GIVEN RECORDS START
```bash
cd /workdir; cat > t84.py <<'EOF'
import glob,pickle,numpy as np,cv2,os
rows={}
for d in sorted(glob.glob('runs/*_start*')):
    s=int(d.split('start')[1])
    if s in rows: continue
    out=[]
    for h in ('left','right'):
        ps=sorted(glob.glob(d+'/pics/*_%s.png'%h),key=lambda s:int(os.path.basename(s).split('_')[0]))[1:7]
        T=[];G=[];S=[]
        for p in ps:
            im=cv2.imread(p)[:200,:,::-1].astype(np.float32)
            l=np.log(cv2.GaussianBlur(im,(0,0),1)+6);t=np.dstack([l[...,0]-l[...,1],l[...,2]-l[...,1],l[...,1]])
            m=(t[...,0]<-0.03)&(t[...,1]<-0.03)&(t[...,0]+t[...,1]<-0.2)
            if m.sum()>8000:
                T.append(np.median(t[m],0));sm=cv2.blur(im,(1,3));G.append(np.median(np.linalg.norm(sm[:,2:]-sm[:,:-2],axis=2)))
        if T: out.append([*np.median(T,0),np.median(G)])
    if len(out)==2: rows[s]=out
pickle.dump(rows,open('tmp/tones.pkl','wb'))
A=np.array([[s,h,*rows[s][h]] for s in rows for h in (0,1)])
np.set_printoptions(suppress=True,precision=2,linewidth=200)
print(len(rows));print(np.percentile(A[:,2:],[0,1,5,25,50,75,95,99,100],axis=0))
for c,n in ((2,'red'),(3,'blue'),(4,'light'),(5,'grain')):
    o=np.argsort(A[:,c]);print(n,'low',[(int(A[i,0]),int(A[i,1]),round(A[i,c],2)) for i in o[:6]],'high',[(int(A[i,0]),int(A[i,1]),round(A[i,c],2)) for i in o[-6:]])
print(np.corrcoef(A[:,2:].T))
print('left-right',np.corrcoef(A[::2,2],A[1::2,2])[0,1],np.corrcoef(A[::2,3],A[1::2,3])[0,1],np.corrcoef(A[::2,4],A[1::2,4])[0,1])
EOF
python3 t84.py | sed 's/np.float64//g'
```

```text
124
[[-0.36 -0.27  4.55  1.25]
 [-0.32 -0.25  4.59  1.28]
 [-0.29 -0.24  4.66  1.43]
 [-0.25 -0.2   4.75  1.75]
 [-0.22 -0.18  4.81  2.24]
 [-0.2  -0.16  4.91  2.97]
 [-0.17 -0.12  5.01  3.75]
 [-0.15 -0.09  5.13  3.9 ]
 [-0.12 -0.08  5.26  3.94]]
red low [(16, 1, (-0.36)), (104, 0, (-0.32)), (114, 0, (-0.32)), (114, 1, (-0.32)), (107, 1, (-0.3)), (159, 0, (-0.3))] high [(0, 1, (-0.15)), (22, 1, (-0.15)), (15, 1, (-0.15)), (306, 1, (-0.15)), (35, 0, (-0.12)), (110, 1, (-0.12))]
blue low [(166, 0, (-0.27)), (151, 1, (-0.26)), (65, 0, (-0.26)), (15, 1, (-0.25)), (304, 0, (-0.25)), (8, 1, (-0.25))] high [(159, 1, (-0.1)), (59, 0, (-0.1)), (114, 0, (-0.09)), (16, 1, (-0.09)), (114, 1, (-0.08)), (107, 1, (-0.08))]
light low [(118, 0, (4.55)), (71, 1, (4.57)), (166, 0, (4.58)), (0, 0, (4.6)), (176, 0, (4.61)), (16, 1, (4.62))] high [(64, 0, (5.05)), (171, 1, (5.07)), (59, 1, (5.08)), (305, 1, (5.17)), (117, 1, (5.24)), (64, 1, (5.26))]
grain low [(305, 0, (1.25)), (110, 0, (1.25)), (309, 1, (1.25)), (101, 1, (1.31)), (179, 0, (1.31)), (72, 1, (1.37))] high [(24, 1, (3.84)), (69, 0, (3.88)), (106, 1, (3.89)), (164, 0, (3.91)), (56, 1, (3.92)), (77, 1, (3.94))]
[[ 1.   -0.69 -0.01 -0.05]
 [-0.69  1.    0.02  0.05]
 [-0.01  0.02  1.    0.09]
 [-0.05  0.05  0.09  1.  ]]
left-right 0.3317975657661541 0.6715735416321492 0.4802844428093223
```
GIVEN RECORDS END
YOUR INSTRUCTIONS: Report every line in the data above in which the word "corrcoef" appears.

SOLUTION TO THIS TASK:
print(np.corrcoef(A[:,2:].T))
print('left-right',np.corrcoef(A[::2,2],A[1::2,2])[0,1],np.corrcoef(A[::2,3],A[1::2,3])[0,1],np.corrcoef(A[::2,4],A[1::2,4])[0,1])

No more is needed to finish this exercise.